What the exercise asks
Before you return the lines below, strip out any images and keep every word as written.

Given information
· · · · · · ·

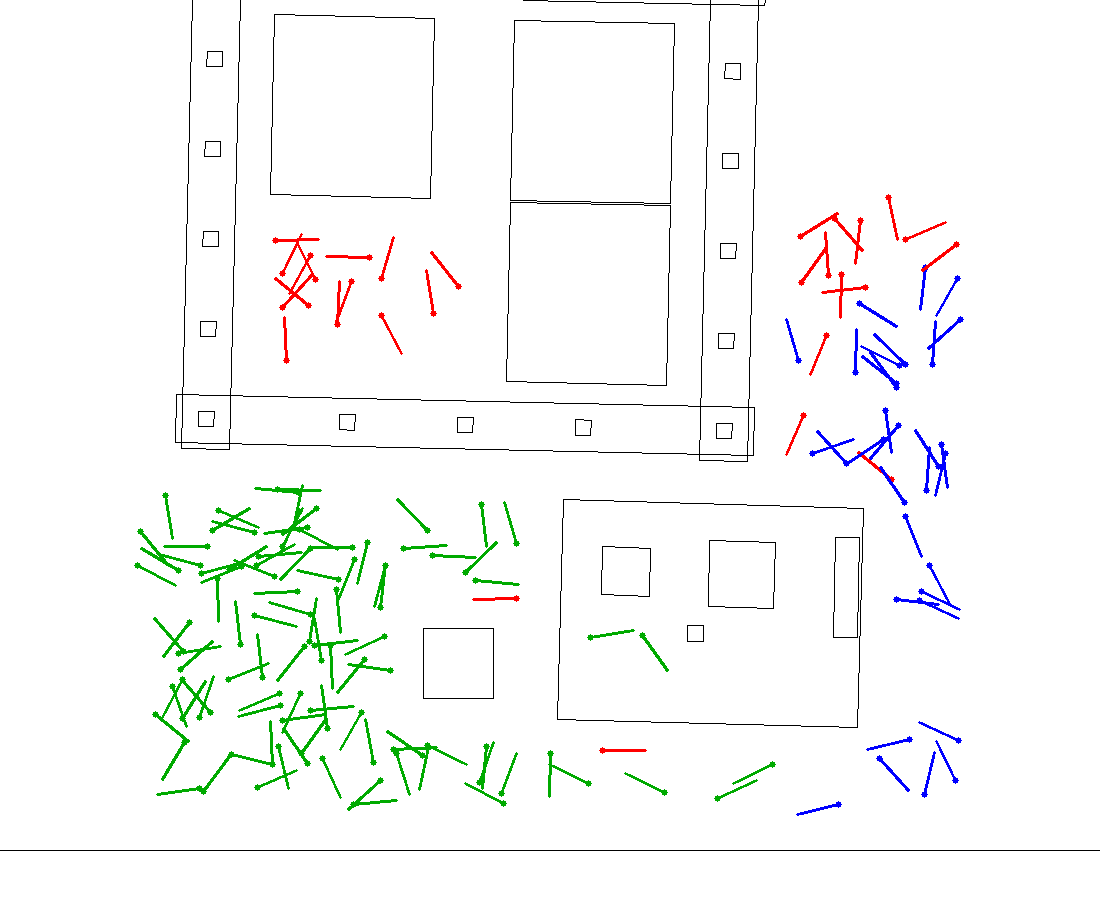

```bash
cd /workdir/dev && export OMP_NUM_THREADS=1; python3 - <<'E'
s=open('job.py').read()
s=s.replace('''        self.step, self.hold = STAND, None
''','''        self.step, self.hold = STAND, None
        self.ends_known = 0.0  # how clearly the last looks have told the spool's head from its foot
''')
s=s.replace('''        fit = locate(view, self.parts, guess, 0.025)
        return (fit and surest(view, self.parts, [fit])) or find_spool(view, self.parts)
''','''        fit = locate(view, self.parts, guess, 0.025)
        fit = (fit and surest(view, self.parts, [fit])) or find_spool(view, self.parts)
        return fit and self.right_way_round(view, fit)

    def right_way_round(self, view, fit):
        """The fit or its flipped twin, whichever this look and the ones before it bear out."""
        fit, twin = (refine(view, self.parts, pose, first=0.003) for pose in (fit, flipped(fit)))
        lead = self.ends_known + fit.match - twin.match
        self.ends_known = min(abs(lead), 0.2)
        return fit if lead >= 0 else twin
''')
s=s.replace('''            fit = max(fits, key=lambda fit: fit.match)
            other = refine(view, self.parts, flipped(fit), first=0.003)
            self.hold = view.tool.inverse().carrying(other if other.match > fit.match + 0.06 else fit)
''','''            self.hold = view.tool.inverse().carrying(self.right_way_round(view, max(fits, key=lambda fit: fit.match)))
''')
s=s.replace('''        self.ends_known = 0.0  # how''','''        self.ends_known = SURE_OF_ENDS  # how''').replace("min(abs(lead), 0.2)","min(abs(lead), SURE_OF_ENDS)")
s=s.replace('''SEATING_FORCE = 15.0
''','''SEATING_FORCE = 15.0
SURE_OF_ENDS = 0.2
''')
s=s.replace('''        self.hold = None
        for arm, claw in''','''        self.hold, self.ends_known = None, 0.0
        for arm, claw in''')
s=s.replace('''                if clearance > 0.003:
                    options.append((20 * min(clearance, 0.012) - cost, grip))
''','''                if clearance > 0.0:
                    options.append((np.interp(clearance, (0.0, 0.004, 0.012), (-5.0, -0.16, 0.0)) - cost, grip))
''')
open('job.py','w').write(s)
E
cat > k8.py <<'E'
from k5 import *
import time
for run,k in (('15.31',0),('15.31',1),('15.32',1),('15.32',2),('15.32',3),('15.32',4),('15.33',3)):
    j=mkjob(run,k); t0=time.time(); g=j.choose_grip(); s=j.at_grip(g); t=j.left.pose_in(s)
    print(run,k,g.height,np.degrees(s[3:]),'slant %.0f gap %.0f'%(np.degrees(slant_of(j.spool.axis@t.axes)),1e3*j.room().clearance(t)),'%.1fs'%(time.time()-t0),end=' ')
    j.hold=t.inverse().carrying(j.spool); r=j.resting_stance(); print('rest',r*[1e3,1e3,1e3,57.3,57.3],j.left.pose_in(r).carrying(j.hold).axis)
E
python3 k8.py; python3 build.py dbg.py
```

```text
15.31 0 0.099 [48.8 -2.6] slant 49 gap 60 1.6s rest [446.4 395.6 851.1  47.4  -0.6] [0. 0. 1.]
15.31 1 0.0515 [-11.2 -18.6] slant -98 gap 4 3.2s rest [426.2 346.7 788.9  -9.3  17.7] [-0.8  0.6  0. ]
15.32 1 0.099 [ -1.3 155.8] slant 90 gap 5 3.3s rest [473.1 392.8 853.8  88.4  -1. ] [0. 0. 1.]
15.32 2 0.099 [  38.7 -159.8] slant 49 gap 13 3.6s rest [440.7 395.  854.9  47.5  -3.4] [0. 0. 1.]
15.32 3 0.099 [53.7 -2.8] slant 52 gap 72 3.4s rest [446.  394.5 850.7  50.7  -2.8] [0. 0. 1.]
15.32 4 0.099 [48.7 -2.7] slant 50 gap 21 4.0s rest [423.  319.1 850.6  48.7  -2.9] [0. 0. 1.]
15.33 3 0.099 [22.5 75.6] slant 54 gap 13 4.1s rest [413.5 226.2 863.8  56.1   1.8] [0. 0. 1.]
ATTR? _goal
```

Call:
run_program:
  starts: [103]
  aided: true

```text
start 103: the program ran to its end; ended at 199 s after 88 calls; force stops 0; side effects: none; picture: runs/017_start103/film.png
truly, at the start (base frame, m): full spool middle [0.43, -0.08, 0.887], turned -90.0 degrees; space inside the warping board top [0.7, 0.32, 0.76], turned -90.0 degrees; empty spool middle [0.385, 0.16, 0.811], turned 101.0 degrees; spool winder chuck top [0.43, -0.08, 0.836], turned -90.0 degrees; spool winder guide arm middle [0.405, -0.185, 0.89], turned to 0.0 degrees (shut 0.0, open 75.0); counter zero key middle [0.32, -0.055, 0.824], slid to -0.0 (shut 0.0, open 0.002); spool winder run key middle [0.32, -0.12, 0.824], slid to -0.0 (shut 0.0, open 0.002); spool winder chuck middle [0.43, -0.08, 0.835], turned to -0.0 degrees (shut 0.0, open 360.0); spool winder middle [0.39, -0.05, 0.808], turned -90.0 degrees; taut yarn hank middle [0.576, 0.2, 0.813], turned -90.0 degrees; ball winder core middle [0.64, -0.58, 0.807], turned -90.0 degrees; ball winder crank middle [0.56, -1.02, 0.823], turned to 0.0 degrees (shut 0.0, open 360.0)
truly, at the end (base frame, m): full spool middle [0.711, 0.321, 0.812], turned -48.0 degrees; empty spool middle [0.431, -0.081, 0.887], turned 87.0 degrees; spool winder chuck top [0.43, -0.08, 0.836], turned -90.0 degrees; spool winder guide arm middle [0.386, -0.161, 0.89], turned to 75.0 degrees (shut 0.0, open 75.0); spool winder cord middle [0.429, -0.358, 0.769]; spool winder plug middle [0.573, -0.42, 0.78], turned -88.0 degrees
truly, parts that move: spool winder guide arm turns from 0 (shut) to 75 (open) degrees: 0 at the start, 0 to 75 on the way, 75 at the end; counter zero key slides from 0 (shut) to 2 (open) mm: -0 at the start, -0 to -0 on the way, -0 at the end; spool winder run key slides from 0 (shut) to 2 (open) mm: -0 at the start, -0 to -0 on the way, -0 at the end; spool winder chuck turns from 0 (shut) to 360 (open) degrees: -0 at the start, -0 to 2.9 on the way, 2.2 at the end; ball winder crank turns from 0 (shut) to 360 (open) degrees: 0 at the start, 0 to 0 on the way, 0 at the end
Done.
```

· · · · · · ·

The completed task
```bash
cd /workdir/dev && export OMP_NUM_THREADS=1; python3 - <<'E'
s=open('job.py').read()
s=s.replace('''        self.step, self.hold = STAND, None
''','''        self.step, self.hold = STAND, None
        self.ends_known = 0.0  # how clearly the last looks have told the spool's head from its foot
''')
s=s.replace('''        fit = locate(view, self.parts, guess, 0.025)
        return (fit and surest(view, self.parts, [fit])) or find_spool(view, self.parts)
''','''        fit = locate(view, self.parts, guess, 0.025)
        fit = (fit and surest(view, self.parts, [fit])) or find_spool(view, self.parts)
        return fit and self.right_way_round(view, fit)

    def right_way_round(self, view, fit):
        """The fit or its flipped twin, whichever this look and the ones before it bear out."""
        fit, twin = (refine(view, self.parts, pose, first=0.003) for pose in (fit, flipped(fit)))
        lead = self.ends_known + fit.match - twin.match
        self.ends_known = min(abs(lead), 0.2)
        return fit if lead >= 0 else twin
''')
s=s.replace('''            fit = max(fits, key=lambda fit: fit.match)
            other = refine(view, self.parts, flipped(fit), first=0.003)
            self.hold = view.tool.inverse().carrying(other if other.match > fit.match + 0.06 else fit)
''','''            self.hold = view.tool.inverse().carrying(self.right_way_round(view, max(fits, key=lambda fit: fit.match)))
''')
s=s.replace('''        self.ends_known = 0.0  # how''','''        self.ends_known = SURE_OF_ENDS  # how''').replace("min(abs(lead), 0.2)","min(abs(lead), SURE_OF_ENDS)")
s=s.replace('''SEATING_FORCE = 15.0
''','''SEATING_FORCE = 15.0
SURE_OF_ENDS = 0.2
''')
s=s.replace('''        self.hold = None
        for arm, claw in''','''        self.hold, self.ends_known = None, 0.0
        for arm, claw in''')
s=s.replace('''                if clearance > 0.003:
                    options.append((20 * min(clearance, 0.012) - cost, grip))
''','''                if clearance > 0.0:
                    options.append((np.interp(clearance, (0.0, 0.004, 0.012), (-5.0, -0.16, 0.0)) - cost, grip))
''')
open('job.py','w').write(s)
E
cat > k8.py <<'E'
from k5 import *
import time
for run,k in (('15.31',0),('15.31',1),('15.32',1),('15.32',2),('15.32',3),('15.32',4),('15.33',3)):
    j=mkjob(run,k); t0=time.time(); g=j.choose_grip(); s=j.at_grip(g); t=j.left.pose_in(s)
    print(run,k,g.height,np.degrees(s[3:]),'slant %.0f gap %.0f'%(np.degrees(slant_of(j.spool.axis@t.axes)),1e3*j.room().clearance(t)),'%.1fs'%(time.time()-t0),end=' ')
    j.hold=t.inverse().carrying(j.spool); r=j.resting_stance(); print('rest',r*[1e3,1e3,1e3,57.3,57.3],j.left.pose_in(r).carrying(j.hold).axis)
E
python3 k8.py; python3 build.py dbg.py
```

```text
15.31 0 0.099 [48.8 -2.6] slant 49 gap 60 1.6s rest [446.4 395.6 851.1  47.4  -0.6] [0. 0. 1.]
15.31 1 0.0515 [-11.2 -18.6] slant -98 gap 4 3.2s rest [426.2 346.7 788.9  -9.3  17.7] [-0.8  0.6  0. ]
15.32 1 0.099 [ -1.3 155.8] slant 90 gap 5 3.3s rest [473.1 392.8 853.8  88.4  -1. ] [0. 0. 1.]
15.32 2 0.099 [  38.7 -159.8] slant 49 gap 13 3.6s rest [440.7 395.  854.9  47.5  -3.4] [0. 0. 1.]
15.32 3 0.099 [53.7 -2.8] slant 52 gap 72 3.4s rest [446.  394.5 850.7  50.7  -2.8] [0. 0. 1.]
15.32 4 0.099 [48.7 -2.7] slant 50 gap 21 4.0s rest [423.  319.1 850.6  48.7  -2.9] [0. 0. 1.]
15.33 3 0.099 [22.5 75.6] slant 54 gap 13 4.1s rest [413.5 226.2 863.8  56.1   1.8] [0. 0. 1.]
ATTR? _goal
```

Call:
run_program:
  starts: [103]
  aided: true

```text
start 103: the program ran to its end; ended at 199 s after 88 calls; force stops 0; side effects: none; picture: runs/017_start103/film.png
truly, at the start (base frame, m): full spool middle [0.43, -0.08, 0.887], turned -90.0 degrees; space inside the warping board top [0.7, 0.32, 0.76], turned -90.0 degrees; empty spool middle [0.385, 0.16, 0.811], turned 101.0 degrees; spool winder chuck top [0.43, -0.08, 0.836], turned -90.0 degrees; spool winder guide arm middle [0.405, -0.185, 0.89], turned to 0.0 degrees (shut 0.0, open 75.0); counter zero key middle [0.32, -0.055, 0.824], slid to -0.0 (shut 0.0, open 0.002); spool winder run key middle [0.32, -0.12, 0.824], slid to -0.0 (shut 0.0, open 0.002); spool winder chuck middle [0.43, -0.08, 0.835], turned to -0.0 degrees (shut 0.0, open 360.0); spool winder middle [0.39, -0.05, 0.808], turned -90.0 degrees; taut yarn hank middle [0.576, 0.2, 0.813], turned -90.0 degrees; ball winder core middle [0.64, -0.58, 0.807], turned -90.0 degrees; ball winder crank middle [0.56, -1.02, 0.823], turned to 0.0 degrees (shut 0.0, open 360.0)
truly, at the end (base frame, m): full spool middle [0.711, 0.321, 0.812], turned -48.0 degrees; empty spool middle [0.431, -0.081, 0.887], turned 87.0 degrees; spool winder chuck top [0.43, -0.08, 0.836], turned -90.0 degrees; spool winder guide arm middle [0.386, -0.161, 0.89], turned to 75.0 degrees (shut 0.0, open 75.0); spool winder cord middle [0.429, -0.358, 0.769]; spool winder plug middle [0.573, -0.42, 0.78], turned -88.0 degrees
truly, parts that move: spool winder guide arm turns from 0 (shut) to 75 (open) degrees: 0 at the start, 0 to 75 on the way, 75 at the end; counter zero key slides from 0 (shut) to 2 (open) mm: -0 at the start, -0 to -0 on the way, -0 at the end; spool winder run key slides from 0 (shut) to 2 (open) mm: -0 at the start, -0 to -0 on the way, -0 at the end; spool winder chuck turns from 0 (shut) to 360 (open) degrees: -0 at the start, -0 to 2.9 on the way, 2.2 at the end; ball winder crank turns from 0 (shut) to 360 (open) degrees: 0 at the start, 0 to 0 on the way, 0 at the end
Done.
```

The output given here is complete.